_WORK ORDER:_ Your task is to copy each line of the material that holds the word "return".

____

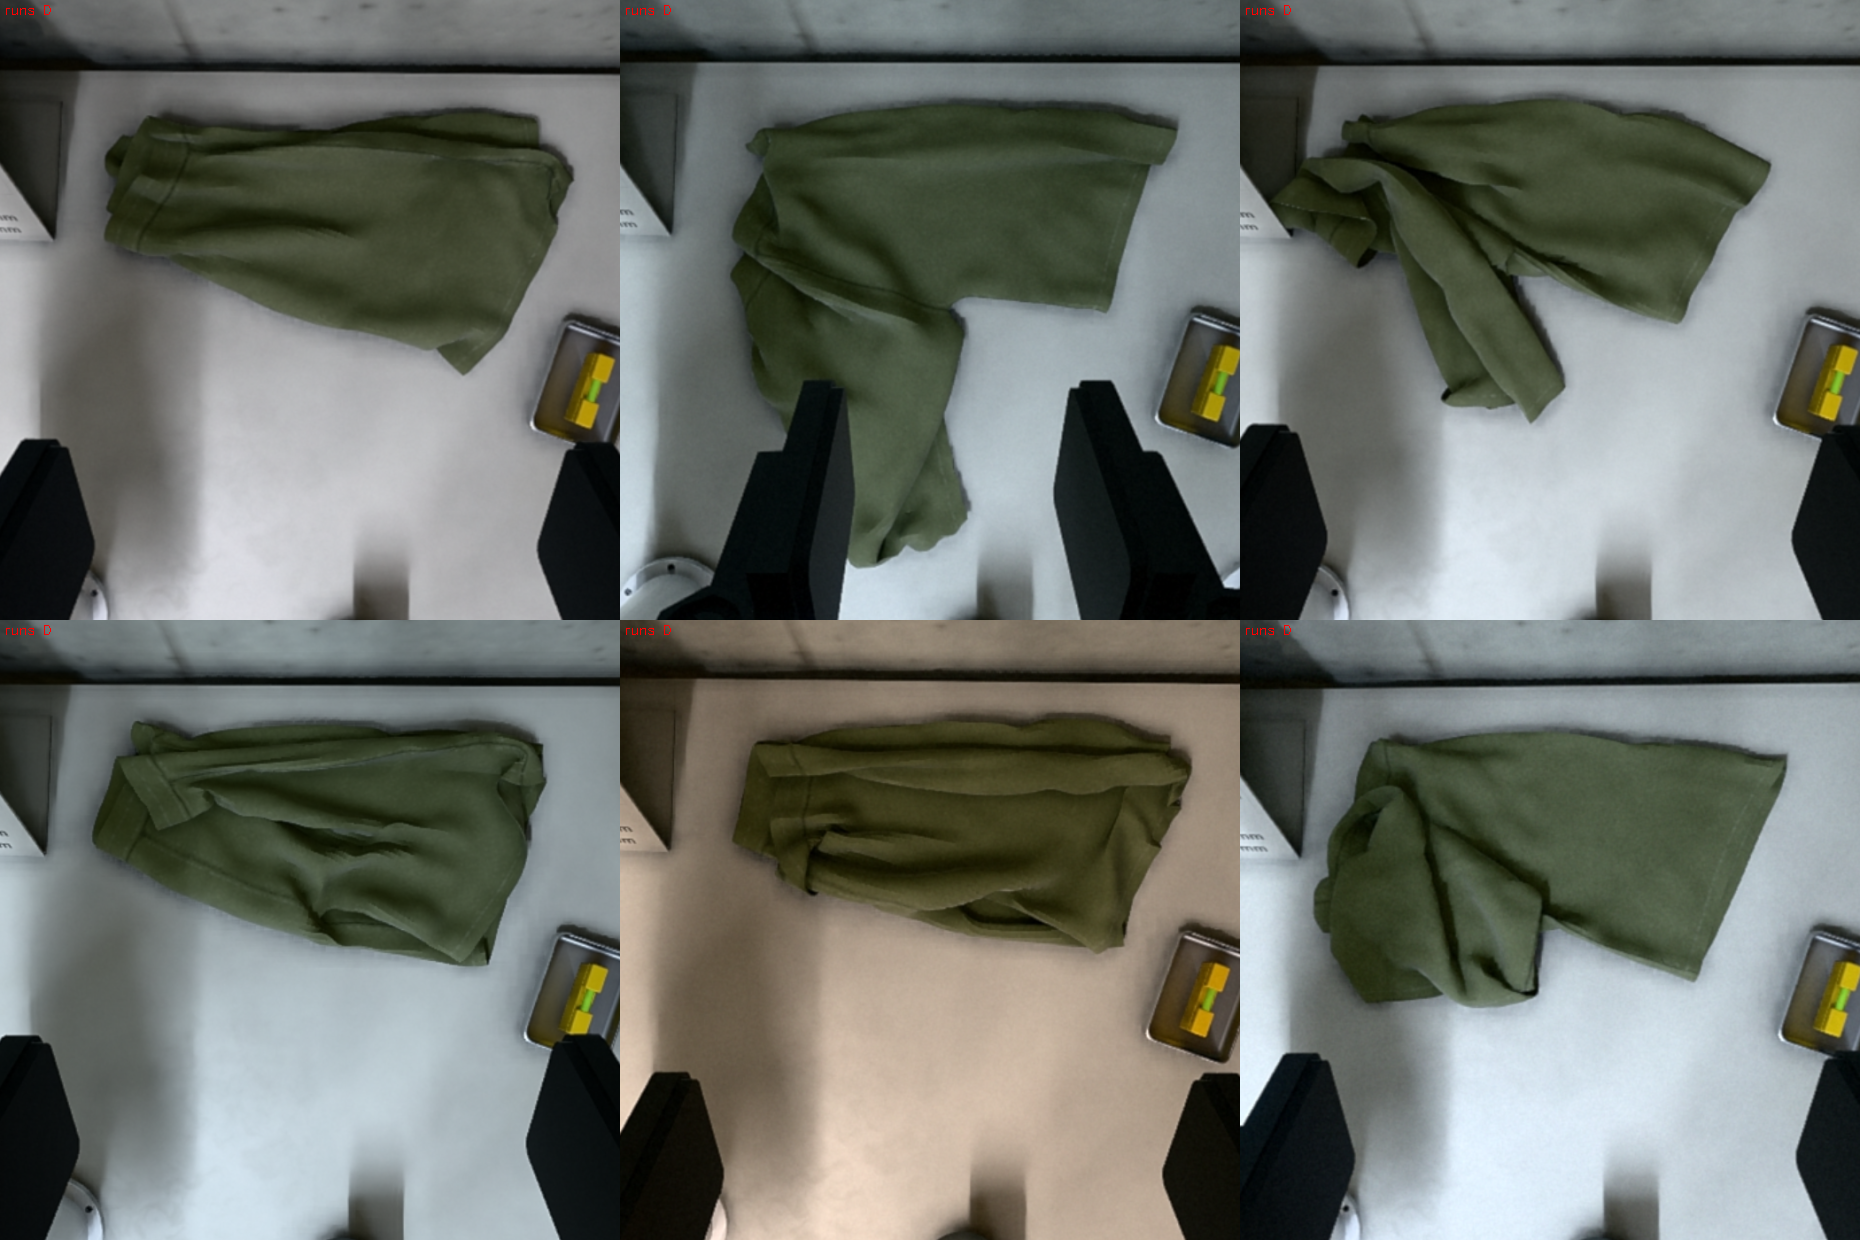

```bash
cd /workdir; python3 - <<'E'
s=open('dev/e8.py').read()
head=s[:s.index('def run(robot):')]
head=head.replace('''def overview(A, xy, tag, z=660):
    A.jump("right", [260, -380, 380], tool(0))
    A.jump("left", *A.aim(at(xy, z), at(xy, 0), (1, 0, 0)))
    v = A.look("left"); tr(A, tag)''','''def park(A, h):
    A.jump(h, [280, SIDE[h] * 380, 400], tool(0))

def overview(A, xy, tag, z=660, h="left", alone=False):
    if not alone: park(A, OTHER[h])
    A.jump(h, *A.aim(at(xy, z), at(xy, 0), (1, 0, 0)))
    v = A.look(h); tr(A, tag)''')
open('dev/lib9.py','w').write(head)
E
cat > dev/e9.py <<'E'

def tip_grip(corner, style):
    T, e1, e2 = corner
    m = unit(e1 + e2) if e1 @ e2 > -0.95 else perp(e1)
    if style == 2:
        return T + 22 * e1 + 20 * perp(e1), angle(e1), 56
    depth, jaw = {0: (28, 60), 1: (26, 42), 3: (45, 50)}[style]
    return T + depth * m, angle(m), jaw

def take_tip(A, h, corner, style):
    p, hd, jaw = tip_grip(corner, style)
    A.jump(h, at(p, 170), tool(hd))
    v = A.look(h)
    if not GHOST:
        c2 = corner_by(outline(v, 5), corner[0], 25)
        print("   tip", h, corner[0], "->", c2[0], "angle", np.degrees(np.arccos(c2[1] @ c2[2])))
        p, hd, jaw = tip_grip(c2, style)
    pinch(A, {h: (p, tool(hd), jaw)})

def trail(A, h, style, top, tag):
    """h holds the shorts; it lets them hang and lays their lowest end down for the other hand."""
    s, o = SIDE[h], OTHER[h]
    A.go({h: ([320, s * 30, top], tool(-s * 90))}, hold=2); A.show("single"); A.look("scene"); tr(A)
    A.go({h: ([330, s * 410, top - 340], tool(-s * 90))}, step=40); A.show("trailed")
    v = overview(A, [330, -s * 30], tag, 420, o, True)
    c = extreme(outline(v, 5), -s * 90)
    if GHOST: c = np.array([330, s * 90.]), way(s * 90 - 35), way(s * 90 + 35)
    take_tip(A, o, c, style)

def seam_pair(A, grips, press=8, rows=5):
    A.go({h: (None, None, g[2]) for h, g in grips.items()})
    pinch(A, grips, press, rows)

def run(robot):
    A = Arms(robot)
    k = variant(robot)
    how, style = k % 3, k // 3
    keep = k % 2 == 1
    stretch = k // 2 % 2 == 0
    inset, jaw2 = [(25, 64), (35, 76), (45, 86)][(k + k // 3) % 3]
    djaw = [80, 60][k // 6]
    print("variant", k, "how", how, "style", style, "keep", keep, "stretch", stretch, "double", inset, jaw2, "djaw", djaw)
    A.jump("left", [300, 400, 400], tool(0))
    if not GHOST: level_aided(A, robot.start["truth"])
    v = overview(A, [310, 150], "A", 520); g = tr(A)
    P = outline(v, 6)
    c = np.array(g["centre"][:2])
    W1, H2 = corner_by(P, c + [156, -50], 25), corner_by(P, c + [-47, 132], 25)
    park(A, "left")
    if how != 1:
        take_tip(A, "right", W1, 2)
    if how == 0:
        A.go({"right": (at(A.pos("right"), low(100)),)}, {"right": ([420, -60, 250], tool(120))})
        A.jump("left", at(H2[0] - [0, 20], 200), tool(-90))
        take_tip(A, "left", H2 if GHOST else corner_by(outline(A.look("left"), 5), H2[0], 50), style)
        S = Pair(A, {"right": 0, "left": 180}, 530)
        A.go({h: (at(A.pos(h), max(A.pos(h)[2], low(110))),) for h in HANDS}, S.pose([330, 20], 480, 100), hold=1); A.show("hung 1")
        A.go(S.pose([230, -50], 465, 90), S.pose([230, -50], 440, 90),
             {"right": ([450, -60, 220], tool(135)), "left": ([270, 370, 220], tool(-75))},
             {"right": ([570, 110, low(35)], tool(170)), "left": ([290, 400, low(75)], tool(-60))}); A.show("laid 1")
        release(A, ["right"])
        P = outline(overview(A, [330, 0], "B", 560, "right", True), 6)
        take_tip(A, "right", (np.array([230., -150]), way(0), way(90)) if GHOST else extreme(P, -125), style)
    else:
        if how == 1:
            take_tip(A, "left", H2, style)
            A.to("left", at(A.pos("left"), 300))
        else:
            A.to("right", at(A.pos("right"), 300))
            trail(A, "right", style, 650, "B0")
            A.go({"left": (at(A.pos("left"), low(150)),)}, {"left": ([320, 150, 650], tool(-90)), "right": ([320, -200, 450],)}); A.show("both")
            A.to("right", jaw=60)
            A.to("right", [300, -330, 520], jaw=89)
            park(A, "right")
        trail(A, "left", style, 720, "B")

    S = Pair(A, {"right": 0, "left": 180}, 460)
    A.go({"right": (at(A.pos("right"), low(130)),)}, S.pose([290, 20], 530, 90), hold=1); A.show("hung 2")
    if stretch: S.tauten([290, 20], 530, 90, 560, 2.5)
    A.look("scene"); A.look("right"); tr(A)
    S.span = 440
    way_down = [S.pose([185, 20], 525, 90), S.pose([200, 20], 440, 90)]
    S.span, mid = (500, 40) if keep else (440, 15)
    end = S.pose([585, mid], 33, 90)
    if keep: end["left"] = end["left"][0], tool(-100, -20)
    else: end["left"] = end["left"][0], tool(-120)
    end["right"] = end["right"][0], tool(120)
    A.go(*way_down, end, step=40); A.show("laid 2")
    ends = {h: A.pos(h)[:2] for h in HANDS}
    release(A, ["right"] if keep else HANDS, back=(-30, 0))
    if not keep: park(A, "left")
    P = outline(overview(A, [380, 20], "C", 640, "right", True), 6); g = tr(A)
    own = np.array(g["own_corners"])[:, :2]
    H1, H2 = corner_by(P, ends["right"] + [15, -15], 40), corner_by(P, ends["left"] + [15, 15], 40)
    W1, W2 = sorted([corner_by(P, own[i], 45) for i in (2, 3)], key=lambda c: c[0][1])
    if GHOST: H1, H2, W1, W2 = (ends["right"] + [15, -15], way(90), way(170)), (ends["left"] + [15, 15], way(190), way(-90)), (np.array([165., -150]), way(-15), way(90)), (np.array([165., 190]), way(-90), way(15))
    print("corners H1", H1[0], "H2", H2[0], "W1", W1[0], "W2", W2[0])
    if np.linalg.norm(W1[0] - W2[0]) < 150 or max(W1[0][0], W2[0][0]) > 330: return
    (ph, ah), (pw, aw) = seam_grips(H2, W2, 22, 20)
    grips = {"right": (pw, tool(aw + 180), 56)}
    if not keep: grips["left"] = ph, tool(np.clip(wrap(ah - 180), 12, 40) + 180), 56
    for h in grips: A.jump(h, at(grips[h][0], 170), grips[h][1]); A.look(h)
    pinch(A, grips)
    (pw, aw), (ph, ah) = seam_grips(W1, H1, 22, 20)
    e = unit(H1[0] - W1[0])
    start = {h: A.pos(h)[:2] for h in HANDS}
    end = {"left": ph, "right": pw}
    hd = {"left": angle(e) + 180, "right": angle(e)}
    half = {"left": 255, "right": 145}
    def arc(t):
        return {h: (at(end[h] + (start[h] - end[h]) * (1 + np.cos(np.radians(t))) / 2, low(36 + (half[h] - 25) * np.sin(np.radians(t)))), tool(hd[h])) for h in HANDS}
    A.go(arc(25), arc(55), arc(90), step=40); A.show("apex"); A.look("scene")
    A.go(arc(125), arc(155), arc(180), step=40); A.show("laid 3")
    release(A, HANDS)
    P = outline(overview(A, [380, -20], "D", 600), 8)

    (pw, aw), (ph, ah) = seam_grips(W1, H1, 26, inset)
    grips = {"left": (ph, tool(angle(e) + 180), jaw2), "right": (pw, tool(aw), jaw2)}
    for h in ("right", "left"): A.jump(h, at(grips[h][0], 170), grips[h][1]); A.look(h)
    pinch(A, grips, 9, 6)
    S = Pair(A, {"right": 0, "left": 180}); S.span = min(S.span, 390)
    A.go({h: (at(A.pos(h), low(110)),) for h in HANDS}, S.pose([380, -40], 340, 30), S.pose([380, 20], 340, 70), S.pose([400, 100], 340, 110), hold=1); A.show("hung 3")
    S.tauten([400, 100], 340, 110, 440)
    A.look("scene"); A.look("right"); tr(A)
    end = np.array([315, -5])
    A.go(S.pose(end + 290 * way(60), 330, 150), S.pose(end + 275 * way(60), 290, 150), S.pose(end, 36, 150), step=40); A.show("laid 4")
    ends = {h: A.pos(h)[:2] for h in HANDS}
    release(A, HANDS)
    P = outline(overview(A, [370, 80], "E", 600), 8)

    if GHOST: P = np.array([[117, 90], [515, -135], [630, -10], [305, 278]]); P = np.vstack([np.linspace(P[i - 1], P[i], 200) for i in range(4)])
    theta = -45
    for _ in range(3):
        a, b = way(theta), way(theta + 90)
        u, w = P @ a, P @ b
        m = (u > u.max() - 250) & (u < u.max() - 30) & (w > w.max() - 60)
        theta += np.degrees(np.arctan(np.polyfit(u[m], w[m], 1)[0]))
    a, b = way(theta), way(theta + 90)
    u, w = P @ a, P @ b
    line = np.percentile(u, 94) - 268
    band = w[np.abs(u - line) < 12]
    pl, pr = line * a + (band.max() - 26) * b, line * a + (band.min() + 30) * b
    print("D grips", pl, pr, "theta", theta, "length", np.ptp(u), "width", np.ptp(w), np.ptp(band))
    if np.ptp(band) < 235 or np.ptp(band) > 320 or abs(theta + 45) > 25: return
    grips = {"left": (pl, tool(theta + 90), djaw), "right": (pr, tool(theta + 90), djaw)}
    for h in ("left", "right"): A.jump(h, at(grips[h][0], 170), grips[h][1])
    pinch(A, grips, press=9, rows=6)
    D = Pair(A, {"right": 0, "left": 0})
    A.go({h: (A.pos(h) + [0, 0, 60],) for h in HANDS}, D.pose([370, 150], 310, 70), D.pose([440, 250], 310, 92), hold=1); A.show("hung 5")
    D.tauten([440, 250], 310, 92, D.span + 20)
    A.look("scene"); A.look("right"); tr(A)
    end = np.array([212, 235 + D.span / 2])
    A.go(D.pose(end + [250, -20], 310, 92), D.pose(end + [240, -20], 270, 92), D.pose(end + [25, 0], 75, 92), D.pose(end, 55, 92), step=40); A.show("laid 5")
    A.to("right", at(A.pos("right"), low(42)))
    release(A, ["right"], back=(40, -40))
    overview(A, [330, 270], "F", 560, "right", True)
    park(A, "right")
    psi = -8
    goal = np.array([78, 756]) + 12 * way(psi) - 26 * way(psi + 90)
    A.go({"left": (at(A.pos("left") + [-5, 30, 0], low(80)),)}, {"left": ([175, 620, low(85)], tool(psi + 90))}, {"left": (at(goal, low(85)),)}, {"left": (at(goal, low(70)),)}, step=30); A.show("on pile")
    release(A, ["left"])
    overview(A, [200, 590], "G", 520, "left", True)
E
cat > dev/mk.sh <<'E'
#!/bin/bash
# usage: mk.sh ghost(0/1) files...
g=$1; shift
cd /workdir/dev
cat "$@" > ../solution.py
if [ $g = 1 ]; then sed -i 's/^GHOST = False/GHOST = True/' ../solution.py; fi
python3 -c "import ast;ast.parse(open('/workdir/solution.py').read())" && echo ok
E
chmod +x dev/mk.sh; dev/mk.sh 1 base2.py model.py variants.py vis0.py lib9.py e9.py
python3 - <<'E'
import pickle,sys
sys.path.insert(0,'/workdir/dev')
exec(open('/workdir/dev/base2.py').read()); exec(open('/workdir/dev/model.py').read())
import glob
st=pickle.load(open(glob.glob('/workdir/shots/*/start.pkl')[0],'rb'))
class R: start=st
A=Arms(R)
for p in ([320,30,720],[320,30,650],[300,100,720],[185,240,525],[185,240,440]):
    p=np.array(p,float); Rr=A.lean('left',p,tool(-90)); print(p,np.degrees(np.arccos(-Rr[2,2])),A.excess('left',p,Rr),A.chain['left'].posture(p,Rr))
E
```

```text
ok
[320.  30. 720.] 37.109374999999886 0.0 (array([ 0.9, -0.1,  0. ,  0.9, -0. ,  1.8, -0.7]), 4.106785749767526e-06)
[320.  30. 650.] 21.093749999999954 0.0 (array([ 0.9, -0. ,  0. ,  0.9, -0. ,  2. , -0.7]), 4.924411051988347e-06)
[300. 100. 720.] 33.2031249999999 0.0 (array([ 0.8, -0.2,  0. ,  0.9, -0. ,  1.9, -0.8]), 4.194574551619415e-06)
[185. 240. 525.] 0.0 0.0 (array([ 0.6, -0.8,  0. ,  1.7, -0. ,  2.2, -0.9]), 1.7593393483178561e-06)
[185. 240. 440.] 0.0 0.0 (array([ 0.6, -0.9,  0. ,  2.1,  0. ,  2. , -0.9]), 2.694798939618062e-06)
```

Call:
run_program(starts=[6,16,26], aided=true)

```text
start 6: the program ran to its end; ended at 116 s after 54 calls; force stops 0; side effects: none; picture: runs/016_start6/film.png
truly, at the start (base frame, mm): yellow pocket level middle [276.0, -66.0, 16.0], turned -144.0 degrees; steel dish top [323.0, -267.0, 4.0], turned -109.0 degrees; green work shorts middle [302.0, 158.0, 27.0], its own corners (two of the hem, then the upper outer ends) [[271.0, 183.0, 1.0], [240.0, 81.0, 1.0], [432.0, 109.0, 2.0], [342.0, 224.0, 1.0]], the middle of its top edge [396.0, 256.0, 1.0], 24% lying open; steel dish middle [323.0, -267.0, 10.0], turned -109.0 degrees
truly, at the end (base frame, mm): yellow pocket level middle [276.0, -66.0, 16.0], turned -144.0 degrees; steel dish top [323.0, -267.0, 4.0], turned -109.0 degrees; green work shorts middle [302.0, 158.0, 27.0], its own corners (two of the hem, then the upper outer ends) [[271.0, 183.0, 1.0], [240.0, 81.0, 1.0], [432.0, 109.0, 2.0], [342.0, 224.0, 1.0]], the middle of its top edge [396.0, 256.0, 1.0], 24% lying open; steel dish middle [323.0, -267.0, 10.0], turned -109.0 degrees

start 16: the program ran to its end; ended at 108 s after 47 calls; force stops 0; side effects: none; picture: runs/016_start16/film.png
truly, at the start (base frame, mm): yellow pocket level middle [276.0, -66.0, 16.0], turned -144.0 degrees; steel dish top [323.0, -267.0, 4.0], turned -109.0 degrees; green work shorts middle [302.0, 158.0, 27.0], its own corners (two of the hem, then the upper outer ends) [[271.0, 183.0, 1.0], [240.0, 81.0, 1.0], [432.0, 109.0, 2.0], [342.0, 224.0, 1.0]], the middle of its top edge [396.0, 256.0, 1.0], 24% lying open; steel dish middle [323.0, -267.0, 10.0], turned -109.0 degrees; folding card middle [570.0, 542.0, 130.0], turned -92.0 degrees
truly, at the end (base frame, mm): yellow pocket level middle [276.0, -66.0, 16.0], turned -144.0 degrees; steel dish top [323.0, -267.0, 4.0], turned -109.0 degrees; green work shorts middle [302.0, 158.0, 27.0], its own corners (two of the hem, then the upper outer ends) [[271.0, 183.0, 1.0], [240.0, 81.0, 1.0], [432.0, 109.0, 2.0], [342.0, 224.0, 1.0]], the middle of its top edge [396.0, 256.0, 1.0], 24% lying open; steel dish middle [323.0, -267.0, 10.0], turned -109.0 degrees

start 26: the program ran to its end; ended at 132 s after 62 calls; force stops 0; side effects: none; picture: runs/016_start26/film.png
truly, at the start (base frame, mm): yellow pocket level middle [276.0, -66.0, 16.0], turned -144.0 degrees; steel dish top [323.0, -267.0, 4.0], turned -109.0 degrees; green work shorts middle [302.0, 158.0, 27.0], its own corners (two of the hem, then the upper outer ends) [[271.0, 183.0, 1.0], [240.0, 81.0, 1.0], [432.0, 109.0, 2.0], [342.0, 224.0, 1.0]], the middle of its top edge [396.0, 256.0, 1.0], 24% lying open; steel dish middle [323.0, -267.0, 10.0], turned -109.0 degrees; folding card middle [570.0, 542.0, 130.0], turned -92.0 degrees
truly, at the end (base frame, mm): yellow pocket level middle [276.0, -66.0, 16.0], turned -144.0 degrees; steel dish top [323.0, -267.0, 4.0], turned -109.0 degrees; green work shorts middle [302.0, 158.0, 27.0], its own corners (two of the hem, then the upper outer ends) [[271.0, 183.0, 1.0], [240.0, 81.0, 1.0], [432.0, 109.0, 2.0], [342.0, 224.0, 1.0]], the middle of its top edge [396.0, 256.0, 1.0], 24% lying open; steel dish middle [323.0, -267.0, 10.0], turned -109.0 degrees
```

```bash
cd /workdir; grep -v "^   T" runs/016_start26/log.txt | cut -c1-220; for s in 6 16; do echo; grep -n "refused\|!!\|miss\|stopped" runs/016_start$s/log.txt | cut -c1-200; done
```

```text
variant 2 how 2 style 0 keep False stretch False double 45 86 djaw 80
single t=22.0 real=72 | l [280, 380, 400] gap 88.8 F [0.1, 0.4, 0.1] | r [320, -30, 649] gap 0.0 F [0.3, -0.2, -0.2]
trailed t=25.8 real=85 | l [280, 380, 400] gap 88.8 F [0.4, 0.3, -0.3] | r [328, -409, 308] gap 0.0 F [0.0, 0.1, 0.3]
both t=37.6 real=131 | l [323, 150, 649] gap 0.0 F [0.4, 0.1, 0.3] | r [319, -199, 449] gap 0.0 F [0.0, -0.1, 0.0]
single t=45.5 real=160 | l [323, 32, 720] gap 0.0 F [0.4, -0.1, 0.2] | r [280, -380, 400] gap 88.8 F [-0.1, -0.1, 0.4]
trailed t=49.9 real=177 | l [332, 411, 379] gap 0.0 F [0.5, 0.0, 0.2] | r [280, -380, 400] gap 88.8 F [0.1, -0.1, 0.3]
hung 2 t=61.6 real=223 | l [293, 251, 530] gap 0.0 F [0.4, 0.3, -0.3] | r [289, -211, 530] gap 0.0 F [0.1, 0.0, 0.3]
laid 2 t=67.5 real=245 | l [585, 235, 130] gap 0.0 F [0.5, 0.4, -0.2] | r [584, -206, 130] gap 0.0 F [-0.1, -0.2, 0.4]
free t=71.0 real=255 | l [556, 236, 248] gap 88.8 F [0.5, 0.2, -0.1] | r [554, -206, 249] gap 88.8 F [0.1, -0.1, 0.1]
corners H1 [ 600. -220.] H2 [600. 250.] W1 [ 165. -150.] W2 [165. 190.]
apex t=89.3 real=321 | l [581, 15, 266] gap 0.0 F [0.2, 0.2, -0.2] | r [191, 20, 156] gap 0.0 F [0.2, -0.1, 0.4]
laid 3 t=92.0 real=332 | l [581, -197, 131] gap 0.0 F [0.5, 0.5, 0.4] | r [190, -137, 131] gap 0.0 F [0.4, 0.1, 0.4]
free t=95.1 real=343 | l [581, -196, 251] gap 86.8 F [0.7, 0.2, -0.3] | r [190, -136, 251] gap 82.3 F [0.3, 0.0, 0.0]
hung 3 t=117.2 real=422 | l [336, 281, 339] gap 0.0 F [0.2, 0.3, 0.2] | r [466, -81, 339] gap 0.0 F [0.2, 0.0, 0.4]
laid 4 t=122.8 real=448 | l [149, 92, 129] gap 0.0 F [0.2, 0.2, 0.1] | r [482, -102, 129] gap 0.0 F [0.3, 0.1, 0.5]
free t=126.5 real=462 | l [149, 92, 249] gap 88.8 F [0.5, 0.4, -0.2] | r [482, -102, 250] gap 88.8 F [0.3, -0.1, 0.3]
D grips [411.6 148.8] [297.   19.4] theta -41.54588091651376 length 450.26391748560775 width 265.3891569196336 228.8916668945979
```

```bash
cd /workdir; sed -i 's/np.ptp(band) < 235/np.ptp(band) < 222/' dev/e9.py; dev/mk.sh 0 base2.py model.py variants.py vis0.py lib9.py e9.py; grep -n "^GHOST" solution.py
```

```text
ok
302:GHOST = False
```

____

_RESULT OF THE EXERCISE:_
        return T + 22 * e1 + 20 * perp(e1), angle(e1), 56
    return T + depth * m, angle(m), jaw
    if np.linalg.norm(W1[0] - W2[0]) < 150 or max(W1[0][0], W2[0][0]) > 330: return
        return {h: (at(end[h] + (start[h] - end[h]) * (1 + np.cos(np.radians(t))) / 2, low(36 + (half[h] - 25) * np.sin(np.radians(t)))), tool(hd[h])) for h in HANDS}
    if np.ptp(band) < 235 or np.ptp(band) > 320 or abs(theta + 45) > 25: return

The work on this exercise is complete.